6284- Bana Ebû't-Tahir rivâyet etti.

(Dedi ki): Bize İbn Vehb haber verdi.

(Dedi ki): Bana Amr b. Haris rivâyet etti. Ona da Ebû Hüreyre'nin azatlısı Ebû Yûnus Süleym Ebû Hüreyre'den, o da Resûlüllah (sallallahü aleyhi ve sellem)’den naklen rivâyet etmiş ki, şöyle buyurmuşlar:

«Âdemoğullarının hepsine anneleri doğurduğu gün şeytan dokunur. Yalnız Meryem'le oğlu müstesna.»

6285- Bize Şeyban b. Ferrûh rivâyet etti.

(Dedi ki): Bize Ebû Avâne Süheyl'den, o da babasından, o da Ebû Hüreyre'den naklen haber verdi. (Şöyle, demiş): Resûlüllah (sallallahü aleyhi ve sellem);

«Çocuğun doğarken feryad etmesi şeytandan bir dürtme sebebiyledir.» buyurdular.

6286- Bana Muhammed b. Râfi' rivâyet etti.

(Dedi ki): Bize -Abdürezzâk rivâyet etti.
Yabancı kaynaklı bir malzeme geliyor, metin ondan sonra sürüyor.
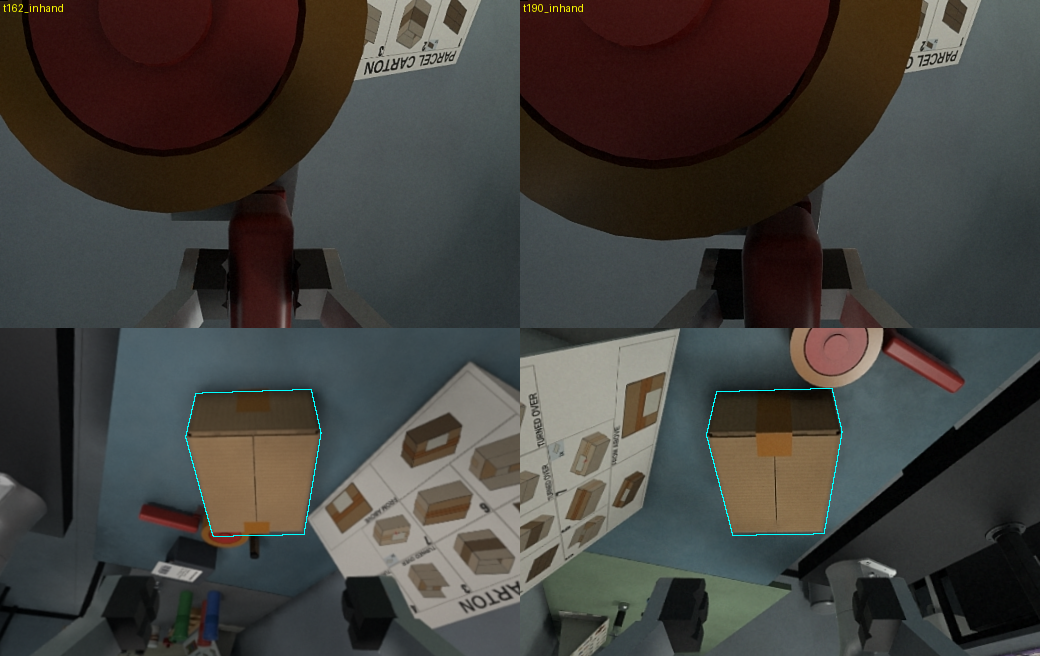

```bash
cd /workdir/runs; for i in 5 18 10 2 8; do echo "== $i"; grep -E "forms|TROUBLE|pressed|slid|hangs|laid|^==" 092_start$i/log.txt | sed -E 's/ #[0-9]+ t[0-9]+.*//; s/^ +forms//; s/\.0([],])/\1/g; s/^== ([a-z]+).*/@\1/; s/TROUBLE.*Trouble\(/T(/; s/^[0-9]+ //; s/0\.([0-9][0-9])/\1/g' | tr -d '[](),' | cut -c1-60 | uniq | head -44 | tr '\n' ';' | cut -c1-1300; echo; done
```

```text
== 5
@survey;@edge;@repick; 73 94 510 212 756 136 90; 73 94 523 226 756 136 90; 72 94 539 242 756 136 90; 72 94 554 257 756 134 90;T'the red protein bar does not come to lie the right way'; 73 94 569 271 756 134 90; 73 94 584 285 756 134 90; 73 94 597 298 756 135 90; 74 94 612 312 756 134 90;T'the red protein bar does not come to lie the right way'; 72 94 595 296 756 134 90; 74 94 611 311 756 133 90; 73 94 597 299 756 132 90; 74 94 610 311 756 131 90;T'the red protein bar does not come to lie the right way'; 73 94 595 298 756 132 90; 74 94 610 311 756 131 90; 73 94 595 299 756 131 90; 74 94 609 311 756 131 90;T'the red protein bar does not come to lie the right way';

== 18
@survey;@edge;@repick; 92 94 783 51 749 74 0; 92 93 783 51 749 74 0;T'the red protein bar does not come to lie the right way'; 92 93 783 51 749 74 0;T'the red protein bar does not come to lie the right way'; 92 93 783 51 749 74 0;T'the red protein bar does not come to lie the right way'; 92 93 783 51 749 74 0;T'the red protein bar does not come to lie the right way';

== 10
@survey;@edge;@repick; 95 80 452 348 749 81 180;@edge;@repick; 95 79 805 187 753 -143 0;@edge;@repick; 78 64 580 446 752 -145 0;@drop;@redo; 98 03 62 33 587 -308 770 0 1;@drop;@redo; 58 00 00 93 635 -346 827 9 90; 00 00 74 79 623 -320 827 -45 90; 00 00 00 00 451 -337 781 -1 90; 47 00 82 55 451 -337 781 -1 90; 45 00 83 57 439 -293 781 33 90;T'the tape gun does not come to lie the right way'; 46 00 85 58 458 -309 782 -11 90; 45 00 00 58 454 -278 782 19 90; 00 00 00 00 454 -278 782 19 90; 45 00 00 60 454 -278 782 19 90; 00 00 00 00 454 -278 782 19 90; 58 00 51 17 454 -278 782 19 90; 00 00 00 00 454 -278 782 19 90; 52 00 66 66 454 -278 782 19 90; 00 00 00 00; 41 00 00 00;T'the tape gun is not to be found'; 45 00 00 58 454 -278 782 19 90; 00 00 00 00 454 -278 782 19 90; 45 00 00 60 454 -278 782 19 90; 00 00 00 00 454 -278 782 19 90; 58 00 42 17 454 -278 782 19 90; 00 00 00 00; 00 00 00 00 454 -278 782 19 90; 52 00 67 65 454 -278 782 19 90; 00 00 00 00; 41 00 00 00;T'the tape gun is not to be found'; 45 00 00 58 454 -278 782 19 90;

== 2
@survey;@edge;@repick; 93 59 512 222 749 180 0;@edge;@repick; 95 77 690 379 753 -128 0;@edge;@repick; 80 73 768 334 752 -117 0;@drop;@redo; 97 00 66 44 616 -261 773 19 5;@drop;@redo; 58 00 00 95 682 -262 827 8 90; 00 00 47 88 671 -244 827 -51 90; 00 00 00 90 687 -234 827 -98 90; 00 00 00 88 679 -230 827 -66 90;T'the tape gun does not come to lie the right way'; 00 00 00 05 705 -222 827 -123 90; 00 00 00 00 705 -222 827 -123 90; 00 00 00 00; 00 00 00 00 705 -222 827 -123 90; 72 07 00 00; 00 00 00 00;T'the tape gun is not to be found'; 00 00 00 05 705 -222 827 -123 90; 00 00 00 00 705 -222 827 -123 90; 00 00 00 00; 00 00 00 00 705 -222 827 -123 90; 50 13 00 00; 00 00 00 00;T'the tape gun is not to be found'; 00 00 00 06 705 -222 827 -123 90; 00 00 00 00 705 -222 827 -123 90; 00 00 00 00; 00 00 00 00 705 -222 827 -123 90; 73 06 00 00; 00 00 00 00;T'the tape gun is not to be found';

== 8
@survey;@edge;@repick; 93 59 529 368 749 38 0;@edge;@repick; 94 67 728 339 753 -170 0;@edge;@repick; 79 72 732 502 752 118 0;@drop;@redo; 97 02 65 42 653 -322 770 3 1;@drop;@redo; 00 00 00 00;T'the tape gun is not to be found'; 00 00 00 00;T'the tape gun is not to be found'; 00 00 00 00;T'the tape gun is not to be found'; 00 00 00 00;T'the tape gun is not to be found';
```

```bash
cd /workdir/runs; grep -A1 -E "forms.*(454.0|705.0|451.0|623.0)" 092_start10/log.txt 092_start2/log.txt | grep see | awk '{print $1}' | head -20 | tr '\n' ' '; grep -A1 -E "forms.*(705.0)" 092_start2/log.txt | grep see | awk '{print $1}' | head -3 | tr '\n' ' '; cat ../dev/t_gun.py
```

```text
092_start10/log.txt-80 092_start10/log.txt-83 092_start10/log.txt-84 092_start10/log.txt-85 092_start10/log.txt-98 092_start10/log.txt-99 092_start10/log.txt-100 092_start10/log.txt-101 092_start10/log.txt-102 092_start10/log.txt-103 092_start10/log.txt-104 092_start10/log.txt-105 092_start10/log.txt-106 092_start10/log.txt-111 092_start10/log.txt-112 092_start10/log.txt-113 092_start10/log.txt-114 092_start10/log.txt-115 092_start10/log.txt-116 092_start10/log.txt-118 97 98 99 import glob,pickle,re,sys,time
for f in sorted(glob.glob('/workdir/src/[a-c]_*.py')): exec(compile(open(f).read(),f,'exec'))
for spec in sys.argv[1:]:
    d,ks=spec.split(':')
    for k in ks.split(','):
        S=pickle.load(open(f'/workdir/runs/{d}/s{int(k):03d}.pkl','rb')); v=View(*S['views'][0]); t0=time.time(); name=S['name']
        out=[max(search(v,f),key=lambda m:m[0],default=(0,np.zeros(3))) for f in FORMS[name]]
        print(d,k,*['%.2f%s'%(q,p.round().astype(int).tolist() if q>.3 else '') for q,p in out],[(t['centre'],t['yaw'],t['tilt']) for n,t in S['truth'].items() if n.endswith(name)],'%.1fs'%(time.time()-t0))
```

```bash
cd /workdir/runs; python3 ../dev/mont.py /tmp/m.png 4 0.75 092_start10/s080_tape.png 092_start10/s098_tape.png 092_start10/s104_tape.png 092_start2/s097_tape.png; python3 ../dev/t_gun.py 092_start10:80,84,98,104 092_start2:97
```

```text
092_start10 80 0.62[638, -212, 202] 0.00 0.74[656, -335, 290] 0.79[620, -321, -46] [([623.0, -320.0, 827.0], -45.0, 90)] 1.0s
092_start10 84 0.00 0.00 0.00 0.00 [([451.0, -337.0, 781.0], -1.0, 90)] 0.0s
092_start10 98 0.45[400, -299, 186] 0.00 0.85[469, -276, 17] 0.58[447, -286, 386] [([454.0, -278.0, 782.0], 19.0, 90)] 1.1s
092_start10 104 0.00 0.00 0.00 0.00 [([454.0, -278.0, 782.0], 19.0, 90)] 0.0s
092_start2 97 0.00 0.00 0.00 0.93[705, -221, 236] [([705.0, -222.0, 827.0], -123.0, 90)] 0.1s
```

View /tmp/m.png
(Dedi ki):' Bize Ma'mer Hemmam b. Münebbih'den rivâyet etti. Hemmam: Ebû Hüreyre'nin Resûlüllah (sallallahü aleyhi ve sellem)’den bize rivâyet ettikleri bunlardır, diyerek bir takım hadîsler zikretmiştir. Onlardan biri de şudur. Resûlüllah (sallallahü aleyhi ve sellem) buyurdular ki:

«Meryem'in oğlu İsâ hırsızlık eden bir adam gördü. ona: Çaldın mı? diye sordu. Adam: Asla! Kendinden başka ilâh olmayan Allah hakkı içini dedi. Bunun üzerine İsâ ; Allah'a inandım; kendimi yalanladım, dedi.»

Nalıse, ta'ne ve nezğa: Dokunmak ve dürtmek manâsına gelen müteradif kelimelerdir. Müslim'den başkalarının rivâyet ettiği bir hadîste: Şeytan çocuğun böğrüne dokunayım derken kalbini dürttü, denilmiştir. Nevevî bundan yalnız Hazret-i İsâ ile annesinin müstesna olduğunu, Kâdî Iyâz ise tütün Peygamberlerin bu istisnada dahil bulunduklarını söylemiştir.

Kâdî Iyâz'a göre Hazret-i Îsâ’nın:

«Allah'a inandım, kendimi yalanladım...» sözünden murad: «Sen Allah'a yemin ederek çalmadığını söyleyince ben de tasdik ettim. Kendi zannımı da yalanladım...» demektir. Çünkü onun zannına göre adam hırsızlık etmişti. Yemin edince, kendinin olan bir malı yahut sahibinin izniyle başkasının malını almak istediği, maksadının gasb ve hırsızlık olmadığı anlaşılmıştır. Hazret-i İsâ'nın o şahsı elini uzatırken görerek hırsızlık ediyor zannetmesi, halbuki hakikatte böyle bir şey olmaması da mümkündür. Adam yemin edince İsâ (aleyhisselâm) da zannından dönmüştür.